The vapour-permeable structural panel 10 may be used in the construction of walls in buildings and may be fixed directly onto steel, timber or polymeric frames. The vapour-permeable structural panel 10 is highly breathable and prevents or minimises the formation of dampness in a building.

Although not shown the vapour-permeable structural panel 10 also comprises grooves enabling any vapour to escape along the grooves and to exit through a drainage hole.

The insulating sections 12,18,20 have the advantageous effect of being able to surround the surface area of a metal frame cretin what is sometimes called a 'warm frame'.

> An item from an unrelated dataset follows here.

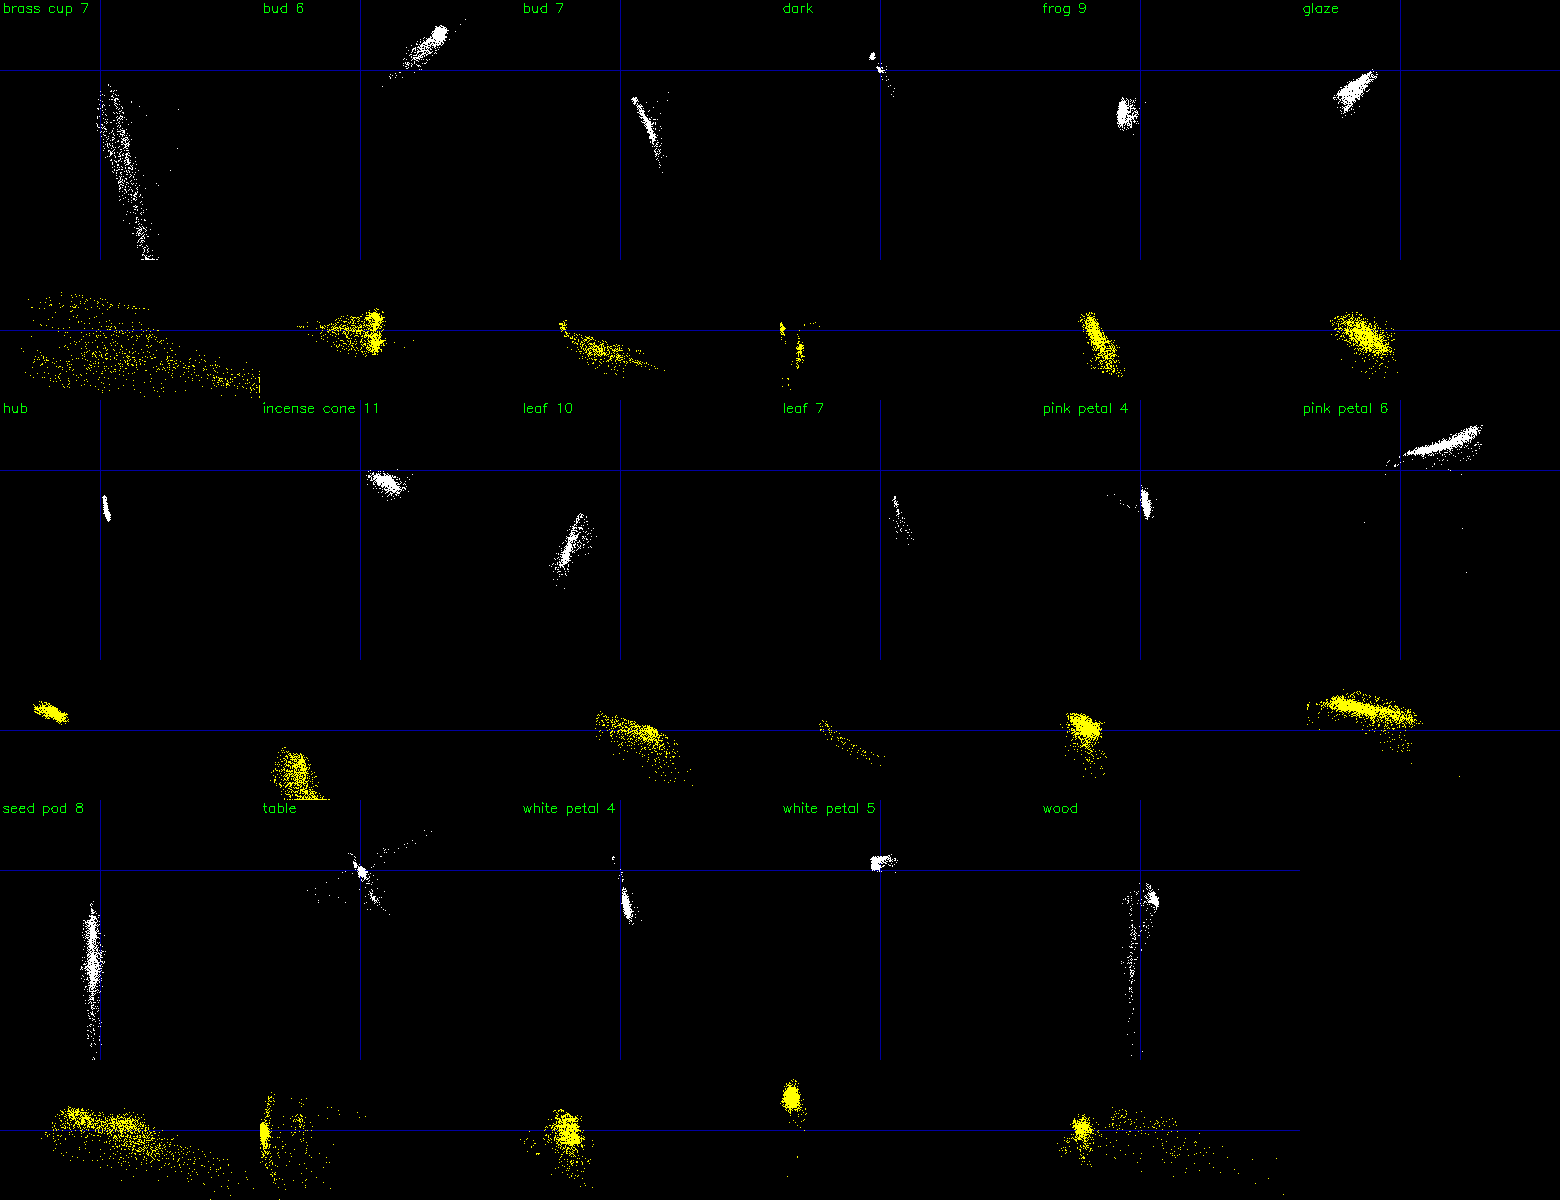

The panel 10 of the present invention has an excellent U-value (i.e. coefficient of heat transmission) of at least about 0.10 w/m ² k; at least about 0.15 w/m ² k, at least about 0.20 w/m ² k or at least about 0.25 w/m ² k.

The panel 10 is also very light weight with excellent acoustic performance. The panel 10 can also be used as a structure element such as for walls, floors or ceilings. The panel 10 also has high fire resistance and also has a high impact resistance.

Whilst specific embodiments of the present invention have been described above, it will be appreciated that departures from the described embodiments may still fall within the scope of the present invention. For example, any suitable type of insulation and panel members can be used for the construction of the vapour-permeable structural panel 10. The different types of insulation and panel members can also be connected to one another using any form of mechanical and/or chemical means.